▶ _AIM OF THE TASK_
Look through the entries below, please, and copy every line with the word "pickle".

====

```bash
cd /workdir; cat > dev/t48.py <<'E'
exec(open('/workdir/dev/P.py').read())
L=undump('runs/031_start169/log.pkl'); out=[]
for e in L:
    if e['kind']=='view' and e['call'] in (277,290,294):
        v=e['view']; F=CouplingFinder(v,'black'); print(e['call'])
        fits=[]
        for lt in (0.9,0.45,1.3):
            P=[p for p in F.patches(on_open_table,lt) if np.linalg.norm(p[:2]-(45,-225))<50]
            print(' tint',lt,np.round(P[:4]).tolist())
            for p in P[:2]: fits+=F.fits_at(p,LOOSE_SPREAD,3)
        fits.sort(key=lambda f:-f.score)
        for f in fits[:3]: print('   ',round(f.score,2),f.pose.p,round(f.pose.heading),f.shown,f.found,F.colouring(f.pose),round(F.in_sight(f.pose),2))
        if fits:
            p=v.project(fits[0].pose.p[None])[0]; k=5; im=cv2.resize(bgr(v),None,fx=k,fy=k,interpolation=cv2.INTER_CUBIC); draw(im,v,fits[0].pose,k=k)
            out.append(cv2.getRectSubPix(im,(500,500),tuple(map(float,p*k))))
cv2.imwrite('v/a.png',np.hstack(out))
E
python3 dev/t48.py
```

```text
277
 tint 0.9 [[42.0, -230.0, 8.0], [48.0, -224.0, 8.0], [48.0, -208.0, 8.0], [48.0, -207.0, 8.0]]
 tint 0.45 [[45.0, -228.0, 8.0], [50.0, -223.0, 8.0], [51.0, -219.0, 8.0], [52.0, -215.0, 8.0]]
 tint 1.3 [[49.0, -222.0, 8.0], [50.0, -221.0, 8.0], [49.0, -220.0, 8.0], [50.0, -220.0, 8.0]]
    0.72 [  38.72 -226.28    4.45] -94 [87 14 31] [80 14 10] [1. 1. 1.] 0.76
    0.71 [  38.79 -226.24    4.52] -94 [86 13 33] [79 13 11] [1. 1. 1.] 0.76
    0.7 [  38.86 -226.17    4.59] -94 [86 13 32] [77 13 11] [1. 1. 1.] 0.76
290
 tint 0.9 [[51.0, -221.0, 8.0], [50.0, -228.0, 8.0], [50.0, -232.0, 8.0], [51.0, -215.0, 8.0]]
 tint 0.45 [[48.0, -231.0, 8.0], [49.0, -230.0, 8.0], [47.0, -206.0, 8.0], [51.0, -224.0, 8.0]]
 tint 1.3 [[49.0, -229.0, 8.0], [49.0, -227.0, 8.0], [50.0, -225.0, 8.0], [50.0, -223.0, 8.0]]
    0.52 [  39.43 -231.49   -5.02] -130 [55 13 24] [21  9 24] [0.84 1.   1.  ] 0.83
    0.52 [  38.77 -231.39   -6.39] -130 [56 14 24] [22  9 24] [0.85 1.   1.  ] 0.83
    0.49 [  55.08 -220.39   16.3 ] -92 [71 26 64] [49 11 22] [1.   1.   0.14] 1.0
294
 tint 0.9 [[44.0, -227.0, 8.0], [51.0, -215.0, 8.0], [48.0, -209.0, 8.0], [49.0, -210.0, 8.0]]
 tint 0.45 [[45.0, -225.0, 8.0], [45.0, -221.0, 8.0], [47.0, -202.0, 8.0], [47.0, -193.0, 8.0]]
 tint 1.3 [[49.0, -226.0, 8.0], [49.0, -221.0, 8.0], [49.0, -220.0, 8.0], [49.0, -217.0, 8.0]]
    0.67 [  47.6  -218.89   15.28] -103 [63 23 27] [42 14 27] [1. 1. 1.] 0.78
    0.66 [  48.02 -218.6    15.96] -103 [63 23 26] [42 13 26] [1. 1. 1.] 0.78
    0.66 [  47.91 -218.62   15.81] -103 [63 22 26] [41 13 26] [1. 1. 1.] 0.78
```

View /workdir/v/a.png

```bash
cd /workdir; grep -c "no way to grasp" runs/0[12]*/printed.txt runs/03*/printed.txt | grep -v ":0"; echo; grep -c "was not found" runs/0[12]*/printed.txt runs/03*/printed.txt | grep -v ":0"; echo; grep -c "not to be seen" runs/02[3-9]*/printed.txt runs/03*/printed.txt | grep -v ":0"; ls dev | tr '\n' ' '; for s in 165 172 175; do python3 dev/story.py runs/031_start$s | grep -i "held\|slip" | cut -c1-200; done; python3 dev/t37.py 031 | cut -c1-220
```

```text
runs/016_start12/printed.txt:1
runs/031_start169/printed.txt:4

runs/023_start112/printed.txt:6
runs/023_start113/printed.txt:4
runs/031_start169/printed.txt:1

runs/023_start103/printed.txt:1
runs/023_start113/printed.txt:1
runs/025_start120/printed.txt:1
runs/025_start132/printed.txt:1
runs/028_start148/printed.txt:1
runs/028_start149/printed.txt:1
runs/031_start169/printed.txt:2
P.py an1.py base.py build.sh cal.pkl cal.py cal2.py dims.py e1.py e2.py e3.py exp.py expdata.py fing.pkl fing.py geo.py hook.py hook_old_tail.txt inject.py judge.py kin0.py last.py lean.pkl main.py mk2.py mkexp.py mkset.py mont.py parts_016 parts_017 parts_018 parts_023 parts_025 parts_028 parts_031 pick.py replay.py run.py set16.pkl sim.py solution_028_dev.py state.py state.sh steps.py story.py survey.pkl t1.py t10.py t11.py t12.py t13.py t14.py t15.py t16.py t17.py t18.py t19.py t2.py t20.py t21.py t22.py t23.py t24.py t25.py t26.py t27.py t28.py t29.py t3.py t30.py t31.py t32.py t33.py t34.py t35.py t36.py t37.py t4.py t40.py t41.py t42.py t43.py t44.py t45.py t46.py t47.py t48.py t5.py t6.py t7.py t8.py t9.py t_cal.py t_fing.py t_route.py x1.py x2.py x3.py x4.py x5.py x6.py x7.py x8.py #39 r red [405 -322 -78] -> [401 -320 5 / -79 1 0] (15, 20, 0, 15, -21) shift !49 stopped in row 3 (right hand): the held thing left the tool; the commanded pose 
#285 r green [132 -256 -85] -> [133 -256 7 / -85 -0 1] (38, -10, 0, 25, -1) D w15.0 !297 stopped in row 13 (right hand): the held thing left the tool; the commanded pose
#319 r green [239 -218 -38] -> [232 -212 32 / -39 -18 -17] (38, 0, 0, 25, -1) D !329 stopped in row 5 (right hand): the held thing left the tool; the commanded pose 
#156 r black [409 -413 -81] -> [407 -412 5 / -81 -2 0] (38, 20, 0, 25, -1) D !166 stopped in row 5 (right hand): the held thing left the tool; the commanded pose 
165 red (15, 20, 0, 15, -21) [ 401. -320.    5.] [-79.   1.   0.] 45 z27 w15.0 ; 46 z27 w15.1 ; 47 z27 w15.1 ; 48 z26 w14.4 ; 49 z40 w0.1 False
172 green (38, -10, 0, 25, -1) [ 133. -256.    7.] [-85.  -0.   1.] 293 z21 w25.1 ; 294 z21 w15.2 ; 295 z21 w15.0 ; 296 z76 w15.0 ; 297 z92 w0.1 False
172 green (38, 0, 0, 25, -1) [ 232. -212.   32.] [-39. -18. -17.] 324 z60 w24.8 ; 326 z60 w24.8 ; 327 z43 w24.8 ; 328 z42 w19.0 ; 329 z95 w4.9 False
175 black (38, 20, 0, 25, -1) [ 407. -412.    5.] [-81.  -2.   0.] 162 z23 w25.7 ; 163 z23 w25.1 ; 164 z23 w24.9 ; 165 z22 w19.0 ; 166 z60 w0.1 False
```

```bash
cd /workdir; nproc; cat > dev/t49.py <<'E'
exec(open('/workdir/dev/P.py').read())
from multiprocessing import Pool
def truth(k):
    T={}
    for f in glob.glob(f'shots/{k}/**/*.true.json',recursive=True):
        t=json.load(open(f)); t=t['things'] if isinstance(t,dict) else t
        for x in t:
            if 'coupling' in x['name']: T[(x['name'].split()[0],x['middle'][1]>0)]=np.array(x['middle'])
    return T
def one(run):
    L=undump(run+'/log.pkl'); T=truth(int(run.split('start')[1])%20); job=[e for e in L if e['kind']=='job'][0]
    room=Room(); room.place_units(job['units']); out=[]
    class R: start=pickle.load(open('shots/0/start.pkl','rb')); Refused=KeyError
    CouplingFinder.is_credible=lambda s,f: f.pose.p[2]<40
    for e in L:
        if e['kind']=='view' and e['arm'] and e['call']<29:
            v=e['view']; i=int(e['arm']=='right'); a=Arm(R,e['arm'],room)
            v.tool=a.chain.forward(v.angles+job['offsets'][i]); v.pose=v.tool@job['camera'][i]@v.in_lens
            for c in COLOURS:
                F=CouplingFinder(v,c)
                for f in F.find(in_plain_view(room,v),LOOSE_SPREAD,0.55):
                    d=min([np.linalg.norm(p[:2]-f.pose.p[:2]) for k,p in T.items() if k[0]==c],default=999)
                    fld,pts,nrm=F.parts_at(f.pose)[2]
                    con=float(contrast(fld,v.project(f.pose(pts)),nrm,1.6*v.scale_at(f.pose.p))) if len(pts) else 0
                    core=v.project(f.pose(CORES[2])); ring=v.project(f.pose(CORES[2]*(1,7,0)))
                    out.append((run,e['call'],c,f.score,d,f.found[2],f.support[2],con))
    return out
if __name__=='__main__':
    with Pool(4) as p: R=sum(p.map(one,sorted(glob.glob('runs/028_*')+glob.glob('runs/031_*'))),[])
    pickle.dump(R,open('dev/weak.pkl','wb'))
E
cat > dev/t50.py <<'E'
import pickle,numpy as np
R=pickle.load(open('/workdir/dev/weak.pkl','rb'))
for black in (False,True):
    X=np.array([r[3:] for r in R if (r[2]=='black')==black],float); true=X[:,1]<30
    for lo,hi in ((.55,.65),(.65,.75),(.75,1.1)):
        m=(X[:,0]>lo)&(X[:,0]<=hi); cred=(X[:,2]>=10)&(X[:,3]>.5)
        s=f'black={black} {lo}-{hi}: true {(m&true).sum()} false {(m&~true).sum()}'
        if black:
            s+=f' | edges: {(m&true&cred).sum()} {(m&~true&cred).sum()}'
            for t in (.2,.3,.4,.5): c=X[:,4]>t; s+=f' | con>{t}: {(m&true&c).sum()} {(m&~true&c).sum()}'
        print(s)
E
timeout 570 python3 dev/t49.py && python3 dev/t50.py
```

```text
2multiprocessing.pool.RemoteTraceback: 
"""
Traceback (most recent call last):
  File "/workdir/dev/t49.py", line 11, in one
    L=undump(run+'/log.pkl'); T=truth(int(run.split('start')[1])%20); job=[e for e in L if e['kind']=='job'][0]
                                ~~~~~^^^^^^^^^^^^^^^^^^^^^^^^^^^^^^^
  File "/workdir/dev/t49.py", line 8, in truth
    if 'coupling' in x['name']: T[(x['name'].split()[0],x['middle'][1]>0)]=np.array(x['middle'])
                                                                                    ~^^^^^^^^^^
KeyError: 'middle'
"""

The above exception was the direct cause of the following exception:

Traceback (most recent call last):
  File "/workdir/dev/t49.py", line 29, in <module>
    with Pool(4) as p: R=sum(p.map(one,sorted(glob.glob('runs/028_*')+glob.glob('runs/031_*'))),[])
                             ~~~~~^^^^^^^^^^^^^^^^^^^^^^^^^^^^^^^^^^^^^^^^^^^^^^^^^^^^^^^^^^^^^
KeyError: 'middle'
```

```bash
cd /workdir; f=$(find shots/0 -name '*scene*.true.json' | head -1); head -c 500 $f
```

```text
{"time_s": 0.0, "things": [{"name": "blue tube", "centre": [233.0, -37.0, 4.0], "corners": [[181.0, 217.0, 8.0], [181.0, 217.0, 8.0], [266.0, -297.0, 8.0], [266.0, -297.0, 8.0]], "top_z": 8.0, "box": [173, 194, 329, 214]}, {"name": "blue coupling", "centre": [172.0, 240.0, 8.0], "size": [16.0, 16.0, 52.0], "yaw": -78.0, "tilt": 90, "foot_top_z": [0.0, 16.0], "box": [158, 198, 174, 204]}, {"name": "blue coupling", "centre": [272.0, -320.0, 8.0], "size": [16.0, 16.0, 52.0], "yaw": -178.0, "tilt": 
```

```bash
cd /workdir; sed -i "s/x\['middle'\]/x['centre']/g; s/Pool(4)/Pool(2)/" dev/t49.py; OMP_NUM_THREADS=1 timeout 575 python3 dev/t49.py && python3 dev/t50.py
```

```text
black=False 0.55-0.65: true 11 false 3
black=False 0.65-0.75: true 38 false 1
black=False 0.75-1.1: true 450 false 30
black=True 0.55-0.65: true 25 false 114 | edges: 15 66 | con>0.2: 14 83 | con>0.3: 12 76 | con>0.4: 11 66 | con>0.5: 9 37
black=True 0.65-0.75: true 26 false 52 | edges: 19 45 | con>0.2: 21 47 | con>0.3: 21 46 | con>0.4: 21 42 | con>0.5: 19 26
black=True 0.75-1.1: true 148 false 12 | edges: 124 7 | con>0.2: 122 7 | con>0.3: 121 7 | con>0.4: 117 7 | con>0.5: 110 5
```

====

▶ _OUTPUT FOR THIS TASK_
    class R: start=pickle.load(open('shots/0/start.pkl','rb')); Refused=KeyError
    pickle.dump(R,open('dev/weak.pkl','wb'))
import pickle,numpy as np
R=pickle.load(open('/workdir/dev/weak.pkl','rb'))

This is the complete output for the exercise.